What I have concluded is that, unfortunately, it is very hard to take weight off and especially challenging to keep it off. Our bodies fight to keep fat on, because our biology is still very much like it was thousands of years ago, always wary of famine. It has not adjusted to the new reality that in the United States the bigger danger to humans is overeating. Therefore, when we lower our calorie intake in an effort to lose fat, our metabolism senses the lack of food and automatically slows down to compensate. This is why many lifelong dieters complain they have such a hard time losing weight: their metabolism has slowed down drastically.

It is, however, possible to lose weight and keep it off, but it takes prioritizing our health, a change in lifestyle and consistently good habits. According to a speaker at the Harvard Medical School 2005 Obesity Conference, we need to exercise for at least half an hour daily for our health, one hour daily to maintain our weight, and 90 minutes daily if we have lost weight and want to maintain that loss. Nancy Clark, sports nutritionist, says that we should only reduce our calorie intake by 20% to lose weight – any more than that slows metabolism and the denial leads to binges and failed dieting.
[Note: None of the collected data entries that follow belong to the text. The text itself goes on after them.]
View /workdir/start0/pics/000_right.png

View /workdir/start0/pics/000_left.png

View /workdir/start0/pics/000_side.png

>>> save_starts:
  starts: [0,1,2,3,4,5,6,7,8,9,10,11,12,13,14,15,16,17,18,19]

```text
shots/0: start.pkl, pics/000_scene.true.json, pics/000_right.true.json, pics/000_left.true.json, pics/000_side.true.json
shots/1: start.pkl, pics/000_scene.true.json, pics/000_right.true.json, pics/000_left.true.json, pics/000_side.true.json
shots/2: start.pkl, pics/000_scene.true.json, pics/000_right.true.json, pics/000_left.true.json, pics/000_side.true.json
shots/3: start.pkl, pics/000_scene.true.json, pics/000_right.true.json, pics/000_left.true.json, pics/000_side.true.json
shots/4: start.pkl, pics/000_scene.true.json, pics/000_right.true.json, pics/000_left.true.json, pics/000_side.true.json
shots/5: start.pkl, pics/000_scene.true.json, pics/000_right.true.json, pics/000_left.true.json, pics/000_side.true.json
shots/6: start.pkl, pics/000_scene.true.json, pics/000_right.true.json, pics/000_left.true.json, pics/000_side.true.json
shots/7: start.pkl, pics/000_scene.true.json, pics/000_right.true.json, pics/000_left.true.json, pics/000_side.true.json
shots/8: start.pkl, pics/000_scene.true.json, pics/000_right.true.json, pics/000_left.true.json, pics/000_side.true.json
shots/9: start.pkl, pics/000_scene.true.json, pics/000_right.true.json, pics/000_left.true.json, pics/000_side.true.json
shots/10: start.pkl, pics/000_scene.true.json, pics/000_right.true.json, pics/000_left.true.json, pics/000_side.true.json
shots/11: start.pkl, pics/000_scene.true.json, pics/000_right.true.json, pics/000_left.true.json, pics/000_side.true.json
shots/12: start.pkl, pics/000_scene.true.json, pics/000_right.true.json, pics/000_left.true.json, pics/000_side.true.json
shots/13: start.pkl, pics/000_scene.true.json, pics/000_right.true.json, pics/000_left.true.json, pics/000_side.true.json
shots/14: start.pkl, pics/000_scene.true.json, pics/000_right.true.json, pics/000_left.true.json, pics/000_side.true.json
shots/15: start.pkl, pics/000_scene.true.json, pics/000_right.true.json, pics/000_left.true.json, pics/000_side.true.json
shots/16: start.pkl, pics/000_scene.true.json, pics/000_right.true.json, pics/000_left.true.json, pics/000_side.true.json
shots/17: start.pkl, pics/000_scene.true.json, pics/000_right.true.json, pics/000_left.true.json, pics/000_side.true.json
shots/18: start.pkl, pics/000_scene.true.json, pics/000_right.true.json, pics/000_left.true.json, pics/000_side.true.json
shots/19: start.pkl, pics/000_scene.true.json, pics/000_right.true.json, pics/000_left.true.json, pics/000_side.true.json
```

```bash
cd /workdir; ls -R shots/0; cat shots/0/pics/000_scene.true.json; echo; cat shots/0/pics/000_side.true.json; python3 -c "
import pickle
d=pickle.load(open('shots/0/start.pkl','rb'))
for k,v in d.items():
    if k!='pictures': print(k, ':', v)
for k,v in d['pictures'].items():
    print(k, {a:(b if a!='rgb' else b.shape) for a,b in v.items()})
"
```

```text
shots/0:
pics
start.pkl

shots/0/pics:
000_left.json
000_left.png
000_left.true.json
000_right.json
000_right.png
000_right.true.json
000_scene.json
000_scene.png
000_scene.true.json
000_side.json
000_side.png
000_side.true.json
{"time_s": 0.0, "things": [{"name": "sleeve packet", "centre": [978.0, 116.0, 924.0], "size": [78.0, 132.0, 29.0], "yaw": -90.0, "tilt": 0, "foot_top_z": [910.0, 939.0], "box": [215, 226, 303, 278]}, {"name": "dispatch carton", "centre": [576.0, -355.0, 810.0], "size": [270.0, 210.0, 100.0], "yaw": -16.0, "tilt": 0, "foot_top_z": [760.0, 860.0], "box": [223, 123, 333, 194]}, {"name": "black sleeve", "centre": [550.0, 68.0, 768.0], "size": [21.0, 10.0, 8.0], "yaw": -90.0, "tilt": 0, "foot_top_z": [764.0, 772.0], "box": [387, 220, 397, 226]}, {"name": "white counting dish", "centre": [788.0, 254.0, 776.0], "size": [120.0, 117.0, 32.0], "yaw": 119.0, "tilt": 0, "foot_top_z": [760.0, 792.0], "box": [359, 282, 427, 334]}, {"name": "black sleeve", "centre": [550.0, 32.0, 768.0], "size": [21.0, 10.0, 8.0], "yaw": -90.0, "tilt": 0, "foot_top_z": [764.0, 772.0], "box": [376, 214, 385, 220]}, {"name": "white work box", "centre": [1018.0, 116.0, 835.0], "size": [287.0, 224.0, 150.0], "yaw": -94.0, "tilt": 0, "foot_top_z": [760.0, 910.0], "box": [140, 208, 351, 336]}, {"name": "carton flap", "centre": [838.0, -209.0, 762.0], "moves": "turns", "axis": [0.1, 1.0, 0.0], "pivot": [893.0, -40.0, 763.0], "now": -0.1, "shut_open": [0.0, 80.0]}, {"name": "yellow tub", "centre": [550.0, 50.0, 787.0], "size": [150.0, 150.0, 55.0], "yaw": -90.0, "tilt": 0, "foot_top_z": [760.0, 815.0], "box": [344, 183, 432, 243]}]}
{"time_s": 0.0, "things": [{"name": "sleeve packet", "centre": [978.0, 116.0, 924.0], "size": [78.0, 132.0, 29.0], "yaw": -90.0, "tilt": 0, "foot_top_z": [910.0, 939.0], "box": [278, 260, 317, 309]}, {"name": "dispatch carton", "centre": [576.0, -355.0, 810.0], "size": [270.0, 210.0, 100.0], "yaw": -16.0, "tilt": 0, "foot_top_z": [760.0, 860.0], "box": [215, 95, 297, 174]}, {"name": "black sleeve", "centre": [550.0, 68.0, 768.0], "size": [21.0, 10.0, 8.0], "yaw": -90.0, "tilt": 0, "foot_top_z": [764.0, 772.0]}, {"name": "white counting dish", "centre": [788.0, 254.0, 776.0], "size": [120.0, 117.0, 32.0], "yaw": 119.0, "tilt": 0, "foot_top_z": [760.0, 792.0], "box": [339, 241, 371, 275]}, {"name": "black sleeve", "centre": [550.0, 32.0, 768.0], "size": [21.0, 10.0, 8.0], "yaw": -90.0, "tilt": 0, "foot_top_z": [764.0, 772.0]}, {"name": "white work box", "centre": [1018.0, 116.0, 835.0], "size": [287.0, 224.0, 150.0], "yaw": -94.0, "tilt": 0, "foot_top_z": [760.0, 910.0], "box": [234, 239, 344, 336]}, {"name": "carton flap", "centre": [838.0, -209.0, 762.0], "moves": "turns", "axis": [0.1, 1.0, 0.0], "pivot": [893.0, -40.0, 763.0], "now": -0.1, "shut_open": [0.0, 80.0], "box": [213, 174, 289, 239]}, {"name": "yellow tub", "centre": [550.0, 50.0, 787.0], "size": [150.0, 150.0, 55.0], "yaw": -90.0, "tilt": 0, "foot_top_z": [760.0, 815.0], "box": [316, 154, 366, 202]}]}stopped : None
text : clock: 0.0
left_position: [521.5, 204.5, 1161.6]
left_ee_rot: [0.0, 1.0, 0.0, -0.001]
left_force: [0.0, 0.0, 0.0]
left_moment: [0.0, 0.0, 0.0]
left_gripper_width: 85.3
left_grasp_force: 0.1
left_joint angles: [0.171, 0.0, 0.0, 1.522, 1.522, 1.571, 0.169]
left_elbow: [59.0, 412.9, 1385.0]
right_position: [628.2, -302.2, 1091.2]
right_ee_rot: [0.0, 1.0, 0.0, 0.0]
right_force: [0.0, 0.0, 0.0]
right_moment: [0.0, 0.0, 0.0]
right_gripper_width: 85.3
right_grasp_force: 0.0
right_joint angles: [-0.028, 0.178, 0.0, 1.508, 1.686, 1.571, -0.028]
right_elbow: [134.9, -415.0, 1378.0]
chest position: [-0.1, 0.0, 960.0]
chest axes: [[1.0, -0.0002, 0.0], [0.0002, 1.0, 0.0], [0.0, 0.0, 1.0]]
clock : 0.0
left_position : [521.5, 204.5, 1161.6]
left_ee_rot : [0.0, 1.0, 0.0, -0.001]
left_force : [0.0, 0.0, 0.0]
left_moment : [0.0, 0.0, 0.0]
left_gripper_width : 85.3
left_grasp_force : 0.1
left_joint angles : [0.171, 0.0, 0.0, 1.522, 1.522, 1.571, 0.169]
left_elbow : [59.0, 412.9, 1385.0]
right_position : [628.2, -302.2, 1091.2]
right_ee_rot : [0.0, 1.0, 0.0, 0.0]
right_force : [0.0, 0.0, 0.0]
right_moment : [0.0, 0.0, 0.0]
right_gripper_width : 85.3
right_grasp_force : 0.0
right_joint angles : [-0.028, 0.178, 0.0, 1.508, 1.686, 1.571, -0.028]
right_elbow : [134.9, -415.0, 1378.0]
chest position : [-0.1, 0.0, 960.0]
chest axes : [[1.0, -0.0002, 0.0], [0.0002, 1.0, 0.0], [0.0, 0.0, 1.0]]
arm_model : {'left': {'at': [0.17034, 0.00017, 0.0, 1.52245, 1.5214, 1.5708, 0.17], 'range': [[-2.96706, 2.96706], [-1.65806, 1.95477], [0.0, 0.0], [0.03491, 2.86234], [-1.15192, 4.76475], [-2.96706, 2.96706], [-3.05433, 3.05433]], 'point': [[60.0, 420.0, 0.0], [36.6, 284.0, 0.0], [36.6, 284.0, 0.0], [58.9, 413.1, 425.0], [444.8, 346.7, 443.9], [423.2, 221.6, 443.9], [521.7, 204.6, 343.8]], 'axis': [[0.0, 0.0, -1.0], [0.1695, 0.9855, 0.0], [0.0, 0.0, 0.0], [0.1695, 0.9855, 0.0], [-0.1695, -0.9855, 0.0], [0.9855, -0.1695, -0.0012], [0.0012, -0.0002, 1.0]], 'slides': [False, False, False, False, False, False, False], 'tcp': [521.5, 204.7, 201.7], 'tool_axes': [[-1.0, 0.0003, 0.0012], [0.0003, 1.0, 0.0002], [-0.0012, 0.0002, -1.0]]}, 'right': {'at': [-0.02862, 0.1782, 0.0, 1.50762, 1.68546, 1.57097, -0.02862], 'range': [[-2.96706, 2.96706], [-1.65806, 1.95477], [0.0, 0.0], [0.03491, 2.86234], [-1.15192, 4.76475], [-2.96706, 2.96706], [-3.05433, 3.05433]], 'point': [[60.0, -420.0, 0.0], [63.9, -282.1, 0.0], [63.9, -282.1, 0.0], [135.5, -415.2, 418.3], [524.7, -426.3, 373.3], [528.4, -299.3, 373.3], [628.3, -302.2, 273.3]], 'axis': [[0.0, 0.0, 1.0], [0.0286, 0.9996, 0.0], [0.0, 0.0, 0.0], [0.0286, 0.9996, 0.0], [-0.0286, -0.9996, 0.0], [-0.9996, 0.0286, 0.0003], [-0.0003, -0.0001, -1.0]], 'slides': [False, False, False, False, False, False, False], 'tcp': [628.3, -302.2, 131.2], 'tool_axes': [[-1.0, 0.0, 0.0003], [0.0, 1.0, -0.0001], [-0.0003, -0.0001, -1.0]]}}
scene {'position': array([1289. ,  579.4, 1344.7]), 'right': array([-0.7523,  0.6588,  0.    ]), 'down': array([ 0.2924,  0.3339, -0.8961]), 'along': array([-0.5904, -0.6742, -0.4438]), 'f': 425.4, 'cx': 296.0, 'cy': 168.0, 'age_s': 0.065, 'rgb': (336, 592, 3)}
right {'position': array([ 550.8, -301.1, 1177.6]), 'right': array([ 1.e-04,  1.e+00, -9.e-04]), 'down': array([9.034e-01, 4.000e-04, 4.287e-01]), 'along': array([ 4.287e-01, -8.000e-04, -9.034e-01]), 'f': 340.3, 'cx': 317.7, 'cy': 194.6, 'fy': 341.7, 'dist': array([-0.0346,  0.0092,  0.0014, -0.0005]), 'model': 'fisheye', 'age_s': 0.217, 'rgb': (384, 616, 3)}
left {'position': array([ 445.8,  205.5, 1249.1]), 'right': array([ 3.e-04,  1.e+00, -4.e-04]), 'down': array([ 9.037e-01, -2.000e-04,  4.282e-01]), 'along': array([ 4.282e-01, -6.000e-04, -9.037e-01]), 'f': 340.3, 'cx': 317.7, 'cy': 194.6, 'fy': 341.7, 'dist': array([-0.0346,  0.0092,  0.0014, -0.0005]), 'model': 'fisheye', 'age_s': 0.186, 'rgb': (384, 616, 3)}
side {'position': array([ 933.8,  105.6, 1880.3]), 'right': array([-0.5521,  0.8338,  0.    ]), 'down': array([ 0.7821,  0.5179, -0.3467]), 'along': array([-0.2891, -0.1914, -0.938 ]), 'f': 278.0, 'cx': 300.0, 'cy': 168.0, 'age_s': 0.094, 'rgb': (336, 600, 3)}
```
In our culture, our lifestyle makes it very hard to move a lot and eat healthy, whole foods: we drive too much, sit all day and have machines do most physical labour for us; we are surrounded by processed foods full of addictive salt, sugar and fat. Yet, all of us knows someone who has lost a lot of weight and kept it off, so it is possible. There are no quick, easy fixes, so they undoubtedly were extremely disciplined about their diet and exercise.

As much as we want to fool ourselves into believing there is a magic pill or painless diet just around the corner, the truth is less rosy. I love being a health coach because most people cannot lose weight on their own and have been struggling to get healthier and feel better about themselves for years. This new profession has come along when Americans need it most, and I am honoured to be part of it.